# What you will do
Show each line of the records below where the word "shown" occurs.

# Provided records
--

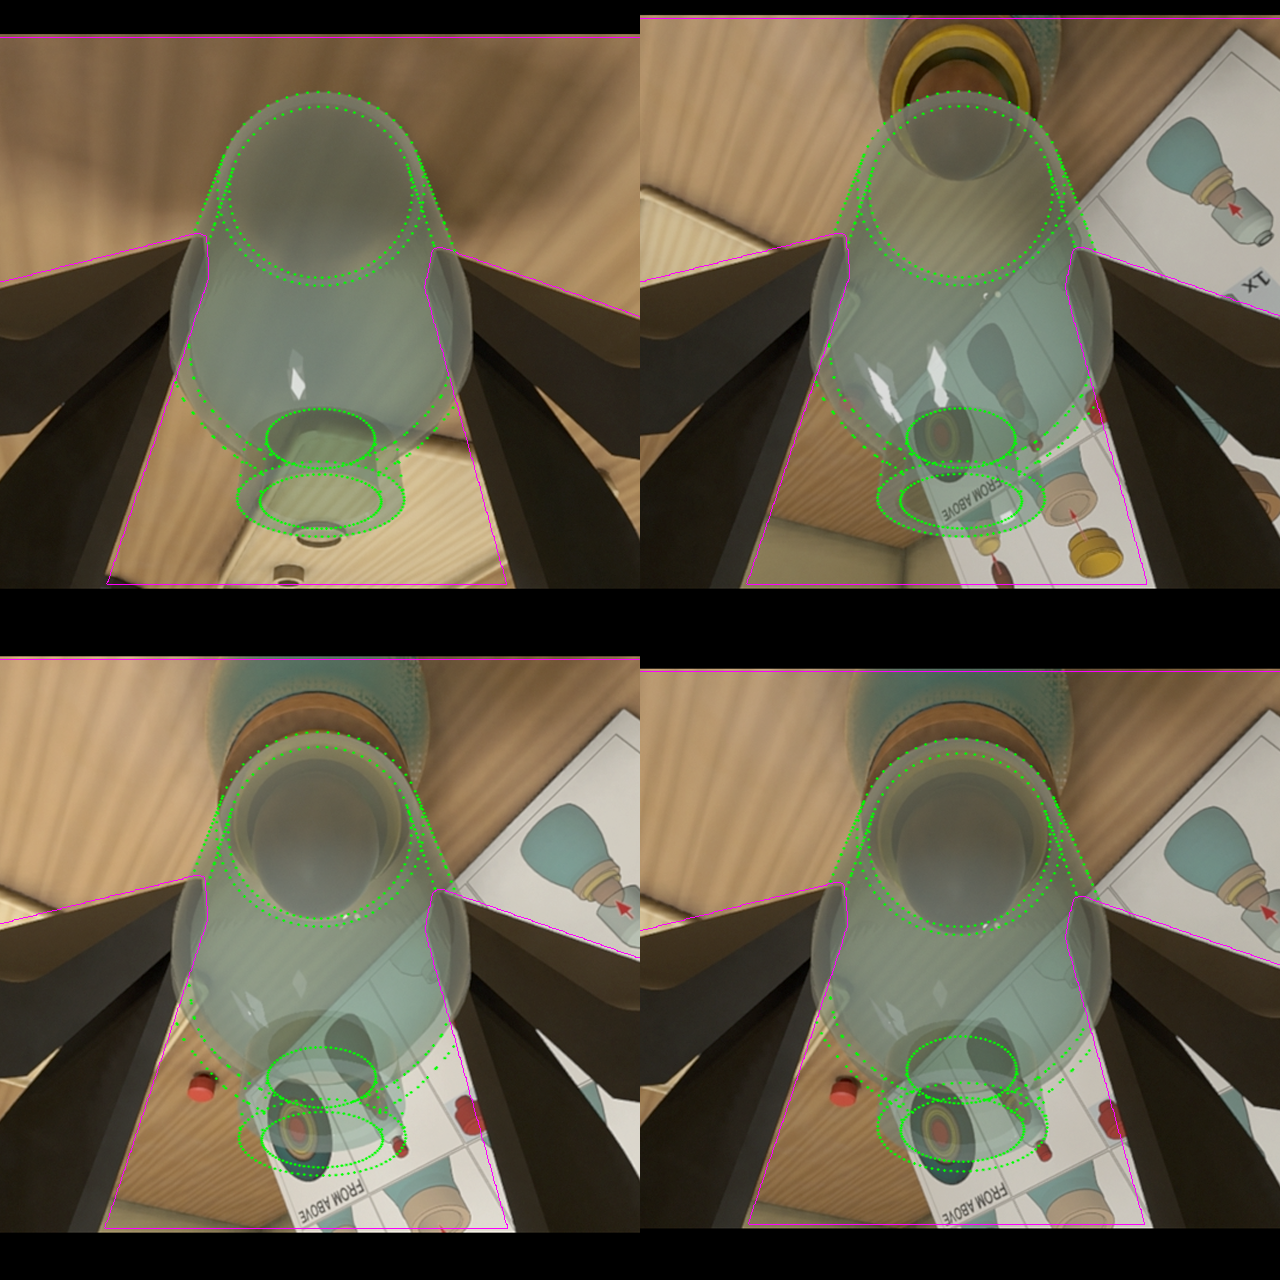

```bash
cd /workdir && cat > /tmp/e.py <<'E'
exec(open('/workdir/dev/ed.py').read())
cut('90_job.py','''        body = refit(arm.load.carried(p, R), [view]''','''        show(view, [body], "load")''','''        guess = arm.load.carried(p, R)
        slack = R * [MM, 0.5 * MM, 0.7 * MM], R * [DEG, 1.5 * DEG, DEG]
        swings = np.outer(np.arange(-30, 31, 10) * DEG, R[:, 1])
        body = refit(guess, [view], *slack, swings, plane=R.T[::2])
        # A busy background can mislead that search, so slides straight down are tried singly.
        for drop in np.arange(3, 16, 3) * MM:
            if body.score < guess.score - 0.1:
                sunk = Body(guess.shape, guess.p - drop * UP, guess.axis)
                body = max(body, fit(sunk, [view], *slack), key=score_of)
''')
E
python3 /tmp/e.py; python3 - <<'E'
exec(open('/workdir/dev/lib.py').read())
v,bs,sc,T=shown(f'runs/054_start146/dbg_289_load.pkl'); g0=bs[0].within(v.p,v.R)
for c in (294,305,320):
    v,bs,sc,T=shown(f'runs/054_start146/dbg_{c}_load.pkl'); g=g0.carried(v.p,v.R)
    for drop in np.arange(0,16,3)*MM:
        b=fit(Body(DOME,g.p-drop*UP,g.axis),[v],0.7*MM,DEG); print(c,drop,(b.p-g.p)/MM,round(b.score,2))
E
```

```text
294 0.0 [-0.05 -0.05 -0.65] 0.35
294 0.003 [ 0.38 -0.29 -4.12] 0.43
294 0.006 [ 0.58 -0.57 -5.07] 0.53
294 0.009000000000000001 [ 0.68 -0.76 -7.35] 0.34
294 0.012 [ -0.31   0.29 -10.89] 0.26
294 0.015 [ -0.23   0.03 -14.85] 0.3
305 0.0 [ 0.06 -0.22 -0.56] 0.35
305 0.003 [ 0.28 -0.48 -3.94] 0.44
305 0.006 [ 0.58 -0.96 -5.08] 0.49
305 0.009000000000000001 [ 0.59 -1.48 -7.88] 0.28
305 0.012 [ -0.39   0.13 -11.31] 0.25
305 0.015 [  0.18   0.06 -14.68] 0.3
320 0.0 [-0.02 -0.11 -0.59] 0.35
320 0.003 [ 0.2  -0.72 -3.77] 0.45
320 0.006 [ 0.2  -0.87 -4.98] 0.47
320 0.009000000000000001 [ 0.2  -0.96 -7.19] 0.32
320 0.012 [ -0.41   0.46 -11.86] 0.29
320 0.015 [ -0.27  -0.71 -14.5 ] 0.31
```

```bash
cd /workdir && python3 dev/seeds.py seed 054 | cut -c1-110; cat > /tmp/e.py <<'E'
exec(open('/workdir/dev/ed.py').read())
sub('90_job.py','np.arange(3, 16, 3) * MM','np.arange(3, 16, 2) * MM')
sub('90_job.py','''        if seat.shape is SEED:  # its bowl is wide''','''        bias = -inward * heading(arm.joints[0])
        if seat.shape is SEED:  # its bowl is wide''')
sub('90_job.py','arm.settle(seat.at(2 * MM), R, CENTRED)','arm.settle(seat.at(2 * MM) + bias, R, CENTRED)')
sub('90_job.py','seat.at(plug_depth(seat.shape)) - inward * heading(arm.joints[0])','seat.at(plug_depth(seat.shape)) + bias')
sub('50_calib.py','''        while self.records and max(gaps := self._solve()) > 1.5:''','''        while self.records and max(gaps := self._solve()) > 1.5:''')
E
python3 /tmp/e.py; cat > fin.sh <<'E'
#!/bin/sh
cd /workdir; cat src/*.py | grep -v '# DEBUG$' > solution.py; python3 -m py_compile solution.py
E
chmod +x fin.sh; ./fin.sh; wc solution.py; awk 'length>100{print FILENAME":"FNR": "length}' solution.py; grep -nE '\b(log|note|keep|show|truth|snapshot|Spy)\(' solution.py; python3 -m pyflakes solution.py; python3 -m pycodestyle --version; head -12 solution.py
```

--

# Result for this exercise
v,bs,sc,T=shown(f'runs/054_start146/dbg_289_load.pkl'); g0=bs[0].within(v.p,v.R)
    v,bs,sc,T=shown(f'runs/054_start146/dbg_{c}_load.pkl'); g=g0.carried(v.p,v.R)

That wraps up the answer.